Member of the House of Lords
- In office 25 January 1991 – 23 August 1995

Personal details
- Born: Vincent Gordon Lindsay White 11 May 1923
- Died: 23 August 1995 (aged 72)
- Spouses: ; Ann Elisabeth Kalen ​ ​(m. 1958; div. 1968)​ ; Virginia North ​ ​(m. 1974; div. 1991)​ ; Victoria Tucker ​(m. 1992)​
- Children: 3

= Gordon White, Baron White of Hull =

British Baron and businessman

Vincent Gordon Lindsay White, Baron White of Hull, KBE (11 May 1923 - 23 August 1995), known as Gordon White, was co-founder with James Hanson of the British conglomerate Hanson plc and one of the most successful corporate raiders of the 1970s and 1980s known for his uncanny intuition and ruthless takeover tactics. He died in Los Angeles aged 72, leaving most of his £70 million fortune to his son Lucas.

==Early life ==
White attended De Aston School in Market Rasen, Lincolnshire. He was a Royal Air Force pilot during World War II in clandestine operations in India, Burma and Thailand. It was during the war that White became friends with Bill Hanson, British show-jumping star and younger brother of James Hanson.

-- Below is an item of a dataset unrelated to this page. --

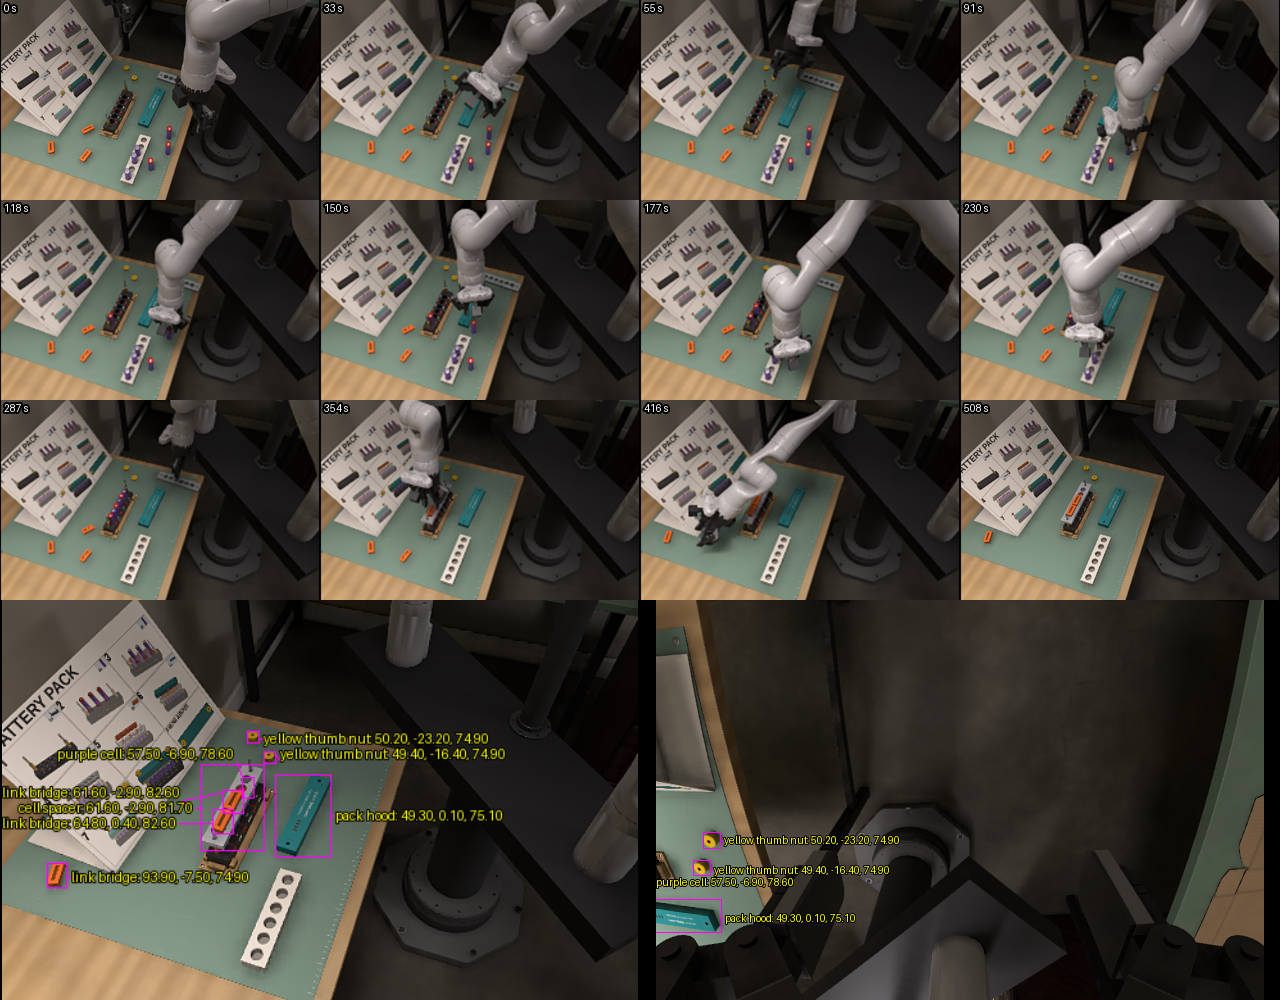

Temperamentally and perhaps because of his wartime experiences, after the war White was more interested in having fun than working. Possessed of considerable panache, he set himself up as a Hollywood impresario in the early 1950s. He was a governor of the British Film Institute, 1982–84.

Bill Hanson died aged 27 of cancer, leaving his bereaved elder brother James with the duty of carrying on the Hanson business name. White became a surrogate brother to James; his ideas drove Hanson's takeover-driven success.

==Early career ==
In 1958, in one of their first business ventures together, he and James Hanson hit on the idea of importing jokey American greeting cards, then largely unknown in Britain. The business they created, trading as Hanson White, became one of Britain's largest suppliers of greeting cards, giftwrap and giftware and was sold to a management buy-out for £10.8m in 1997.

The pair's entry into large-scale business, and the world of takeovers, came through White's connection to Jim Slater, the accountant turned highly successful stock market trader who introduced them to the potential in public company shares. White and Hanson concentrated on emulating Slater's takeover techniques, building up a public company through acquisitions and disposals.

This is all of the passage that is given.